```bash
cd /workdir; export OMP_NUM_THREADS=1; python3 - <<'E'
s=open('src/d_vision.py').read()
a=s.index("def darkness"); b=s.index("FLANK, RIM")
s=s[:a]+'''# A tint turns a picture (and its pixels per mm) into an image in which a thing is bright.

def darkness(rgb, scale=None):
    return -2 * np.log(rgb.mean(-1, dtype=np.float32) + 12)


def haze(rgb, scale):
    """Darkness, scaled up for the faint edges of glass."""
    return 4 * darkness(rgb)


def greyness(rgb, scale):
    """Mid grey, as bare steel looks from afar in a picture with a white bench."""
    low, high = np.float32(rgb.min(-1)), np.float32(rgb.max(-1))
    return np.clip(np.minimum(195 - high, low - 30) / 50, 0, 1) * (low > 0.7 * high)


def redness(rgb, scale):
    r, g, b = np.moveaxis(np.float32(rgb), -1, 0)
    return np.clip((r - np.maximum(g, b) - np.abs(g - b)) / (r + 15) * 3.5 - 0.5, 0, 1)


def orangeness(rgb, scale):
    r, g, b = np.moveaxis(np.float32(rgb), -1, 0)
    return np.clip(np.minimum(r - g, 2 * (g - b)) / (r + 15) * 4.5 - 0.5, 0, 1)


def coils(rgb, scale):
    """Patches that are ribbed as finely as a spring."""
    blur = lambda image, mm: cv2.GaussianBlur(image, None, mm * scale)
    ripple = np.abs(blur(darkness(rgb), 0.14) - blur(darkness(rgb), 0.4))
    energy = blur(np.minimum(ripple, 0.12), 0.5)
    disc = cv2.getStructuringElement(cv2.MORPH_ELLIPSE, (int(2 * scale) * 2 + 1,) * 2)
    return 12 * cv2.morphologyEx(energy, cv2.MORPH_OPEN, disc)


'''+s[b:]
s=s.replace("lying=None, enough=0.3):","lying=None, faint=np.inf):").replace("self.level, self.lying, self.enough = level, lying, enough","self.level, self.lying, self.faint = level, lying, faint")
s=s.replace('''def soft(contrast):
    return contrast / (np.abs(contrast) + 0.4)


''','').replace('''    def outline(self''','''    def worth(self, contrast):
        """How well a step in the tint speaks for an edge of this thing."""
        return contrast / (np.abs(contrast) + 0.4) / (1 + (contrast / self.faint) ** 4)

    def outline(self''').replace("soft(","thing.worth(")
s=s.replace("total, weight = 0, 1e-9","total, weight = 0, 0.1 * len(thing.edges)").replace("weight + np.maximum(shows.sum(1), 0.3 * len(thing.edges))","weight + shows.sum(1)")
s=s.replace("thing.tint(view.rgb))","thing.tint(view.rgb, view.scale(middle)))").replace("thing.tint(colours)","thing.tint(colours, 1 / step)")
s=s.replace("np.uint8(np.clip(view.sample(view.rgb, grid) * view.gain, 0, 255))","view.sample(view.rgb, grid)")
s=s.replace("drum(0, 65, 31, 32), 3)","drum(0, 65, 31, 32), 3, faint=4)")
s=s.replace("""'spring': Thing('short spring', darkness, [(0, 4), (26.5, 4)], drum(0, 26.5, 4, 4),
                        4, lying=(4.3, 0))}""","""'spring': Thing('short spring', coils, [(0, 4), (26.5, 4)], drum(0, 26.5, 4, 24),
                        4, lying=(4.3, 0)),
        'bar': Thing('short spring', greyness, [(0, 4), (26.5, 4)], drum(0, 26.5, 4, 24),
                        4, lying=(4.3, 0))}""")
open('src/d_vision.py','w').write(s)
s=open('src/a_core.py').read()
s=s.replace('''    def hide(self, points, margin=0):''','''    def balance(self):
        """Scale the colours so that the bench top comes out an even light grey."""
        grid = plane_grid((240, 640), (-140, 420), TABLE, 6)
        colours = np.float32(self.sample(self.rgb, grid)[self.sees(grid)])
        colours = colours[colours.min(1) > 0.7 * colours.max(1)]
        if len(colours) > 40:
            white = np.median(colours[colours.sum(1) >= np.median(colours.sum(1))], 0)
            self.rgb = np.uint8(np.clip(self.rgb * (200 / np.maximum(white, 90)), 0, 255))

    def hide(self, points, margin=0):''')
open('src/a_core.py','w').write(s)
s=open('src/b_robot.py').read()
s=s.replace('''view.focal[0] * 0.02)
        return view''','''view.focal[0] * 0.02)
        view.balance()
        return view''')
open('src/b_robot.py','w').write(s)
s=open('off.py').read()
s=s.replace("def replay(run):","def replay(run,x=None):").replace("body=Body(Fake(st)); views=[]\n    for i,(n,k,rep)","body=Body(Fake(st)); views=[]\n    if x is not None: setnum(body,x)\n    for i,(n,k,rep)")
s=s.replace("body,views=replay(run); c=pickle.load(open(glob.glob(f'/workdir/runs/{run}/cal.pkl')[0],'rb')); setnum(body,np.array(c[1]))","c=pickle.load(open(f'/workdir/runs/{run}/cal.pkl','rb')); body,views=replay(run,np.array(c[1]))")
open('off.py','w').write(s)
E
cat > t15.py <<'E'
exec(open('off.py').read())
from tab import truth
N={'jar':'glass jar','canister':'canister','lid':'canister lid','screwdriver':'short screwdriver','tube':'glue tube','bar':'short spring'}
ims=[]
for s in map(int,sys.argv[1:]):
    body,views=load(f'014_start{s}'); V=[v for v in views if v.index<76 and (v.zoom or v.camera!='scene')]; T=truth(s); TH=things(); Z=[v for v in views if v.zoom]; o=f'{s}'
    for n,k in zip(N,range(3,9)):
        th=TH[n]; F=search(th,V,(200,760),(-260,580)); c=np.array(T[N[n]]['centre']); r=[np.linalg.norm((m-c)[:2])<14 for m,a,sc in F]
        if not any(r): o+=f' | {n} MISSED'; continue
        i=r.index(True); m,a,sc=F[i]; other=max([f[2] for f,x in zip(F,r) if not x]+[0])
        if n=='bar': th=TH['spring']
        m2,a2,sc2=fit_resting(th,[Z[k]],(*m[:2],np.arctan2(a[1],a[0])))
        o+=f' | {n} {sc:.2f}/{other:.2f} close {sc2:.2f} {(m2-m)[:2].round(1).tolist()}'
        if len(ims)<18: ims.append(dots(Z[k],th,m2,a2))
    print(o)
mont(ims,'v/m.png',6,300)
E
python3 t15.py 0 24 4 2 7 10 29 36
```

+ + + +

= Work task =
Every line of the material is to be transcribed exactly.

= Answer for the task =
```bash
cd /workdir; export OMP_NUM_THREADS=1; python3 - <<'E'
s=open('src/d_vision.py').read()
a=s.index("def darkness"); b=s.index("FLANK, RIM")
s=s[:a]+'''# A tint turns a picture (and its pixels per mm) into an image in which a thing is bright.

def darkness(rgb, scale=None):
    return -2 * np.log(rgb.mean(-1, dtype=np.float32) + 12)


def haze(rgb, scale):
    """Darkness, scaled up for the faint edges of glass."""
    return 4 * darkness(rgb)


def greyness(rgb, scale):
    """Mid grey, as bare steel looks from afar in a picture with a white bench."""
    low, high = np.float32(rgb.min(-1)), np.float32(rgb.max(-1))
    return np.clip(np.minimum(195 - high, low - 30) / 50, 0, 1) * (low > 0.7 * high)


def redness(rgb, scale):
    r, g, b = np.moveaxis(np.float32(rgb), -1, 0)
    return np.clip((r - np.maximum(g, b) - np.abs(g - b)) / (r + 15) * 3.5 - 0.5, 0, 1)


def orangeness(rgb, scale):
    r, g, b = np.moveaxis(np.float32(rgb), -1, 0)
    return np.clip(np.minimum(r - g, 2 * (g - b)) / (r + 15) * 4.5 - 0.5, 0, 1)


def coils(rgb, scale):
    """Patches that are ribbed as finely as a spring."""
    blur = lambda image, mm: cv2.GaussianBlur(image, None, mm * scale)
    ripple = np.abs(blur(darkness(rgb), 0.14) - blur(darkness(rgb), 0.4))
    energy = blur(np.minimum(ripple, 0.12), 0.5)
    disc = cv2.getStructuringElement(cv2.MORPH_ELLIPSE, (int(2 * scale) * 2 + 1,) * 2)
    return 12 * cv2.morphologyEx(energy, cv2.MORPH_OPEN, disc)


'''+s[b:]
s=s.replace("lying=None, enough=0.3):","lying=None, faint=np.inf):").replace("self.level, self.lying, self.enough = level, lying, enough","self.level, self.lying, self.faint = level, lying, faint")
s=s.replace('''def soft(contrast):
    return contrast / (np.abs(contrast) + 0.4)


''','').replace('''    def outline(self''','''    def worth(self, contrast):
        """How well a step in the tint speaks for an edge of this thing."""
        return contrast / (np.abs(contrast) + 0.4) / (1 + (contrast / self.faint) ** 4)

    def outline(self''').replace("soft(","thing.worth(")
s=s.replace("total, weight = 0, 1e-9","total, weight = 0, 0.1 * len(thing.edges)").replace("weight + np.maximum(shows.sum(1), 0.3 * len(thing.edges))","weight + shows.sum(1)")
s=s.replace("thing.tint(view.rgb))","thing.tint(view.rgb, view.scale(middle)))").replace("thing.tint(colours)","thing.tint(colours, 1 / step)")
s=s.replace("np.uint8(np.clip(view.sample(view.rgb, grid) * view.gain, 0, 255))","view.sample(view.rgb, grid)")
s=s.replace("drum(0, 65, 31, 32), 3)","drum(0, 65, 31, 32), 3, faint=4)")
s=s.replace("""'spring': Thing('short spring', darkness, [(0, 4), (26.5, 4)], drum(0, 26.5, 4, 4),
                        4, lying=(4.3, 0))}""","""'spring': Thing('short spring', coils, [(0, 4), (26.5, 4)], drum(0, 26.5, 4, 24),
                        4, lying=(4.3, 0)),
        'bar': Thing('short spring', greyness, [(0, 4), (26.5, 4)], drum(0, 26.5, 4, 24),
                        4, lying=(4.3, 0))}""")
open('src/d_vision.py','w').write(s)
s=open('src/a_core.py').read()
s=s.replace('''    def hide(self, points, margin=0):''','''    def balance(self):
        """Scale the colours so that the bench top comes out an even light grey."""
        grid = plane_grid((240, 640), (-140, 420), TABLE, 6)
        colours = np.float32(self.sample(self.rgb, grid)[self.sees(grid)])
        colours = colours[colours.min(1) > 0.7 * colours.max(1)]
        if len(colours) > 40:
            white = np.median(colours[colours.sum(1) >= np.median(colours.sum(1))], 0)
            self.rgb = np.uint8(np.clip(self.rgb * (200 / np.maximum(white, 90)), 0, 255))

    def hide(self, points, margin=0):''')
open('src/a_core.py','w').write(s)
s=open('src/b_robot.py').read()
s=s.replace('''view.focal[0] * 0.02)
        return view''','''view.focal[0] * 0.02)
        view.balance()
        return view''')
open('src/b_robot.py','w').write(s)
s=open('off.py').read()
s=s.replace("def replay(run):","def replay(run,x=None):").replace("body=Body(Fake(st)); views=[]\n    for i,(n,k,rep)","body=Body(Fake(st)); views=[]\n    if x is not None: setnum(body,x)\n    for i,(n,k,rep)")
s=s.replace("body,views=replay(run); c=pickle.load(open(glob.glob(f'/workdir/runs/{run}/cal.pkl')[0],'rb')); setnum(body,np.array(c[1]))","c=pickle.load(open(f'/workdir/runs/{run}/cal.pkl','rb')); body,views=replay(run,np.array(c[1]))")
open('off.py','w').write(s)
E
cat > t15.py <<'E'
exec(open('off.py').read())
from tab import truth
N={'jar':'glass jar','canister':'canister','lid':'canister lid','screwdriver':'short screwdriver','tube':'glue tube','bar':'short spring'}
ims=[]
for s in map(int,sys.argv[1:]):
    body,views=load(f'014_start{s}'); V=[v for v in views if v.index<76 and (v.zoom or v.camera!='scene')]; T=truth(s); TH=things(); Z=[v for v in views if v.zoom]; o=f'{s}'
    for n,k in zip(N,range(3,9)):
        th=TH[n]; F=search(th,V,(200,760),(-260,580)); c=np.array(T[N[n]]['centre']); r=[np.linalg.norm((m-c)[:2])<14 for m,a,sc in F]
        if not any(r): o+=f' | {n} MISSED'; continue
        i=r.index(True); m,a,sc=F[i]; other=max([f[2] for f,x in zip(F,r) if not x]+[0])
        if n=='bar': th=TH['spring']
        m2,a2,sc2=fit_resting(th,[Z[k]],(*m[:2],np.arctan2(a[1],a[0])))
        o+=f' | {n} {sc:.2f}/{other:.2f} close {sc2:.2f} {(m2-m)[:2].round(1).tolist()}'
        if len(ims)<18: ims.append(dots(Z[k],th,m2,a2))
    print(o)
mont(ims,'v/m.png',6,300)
E
python3 t15.py 0 24 4 2 7 10 29 36
```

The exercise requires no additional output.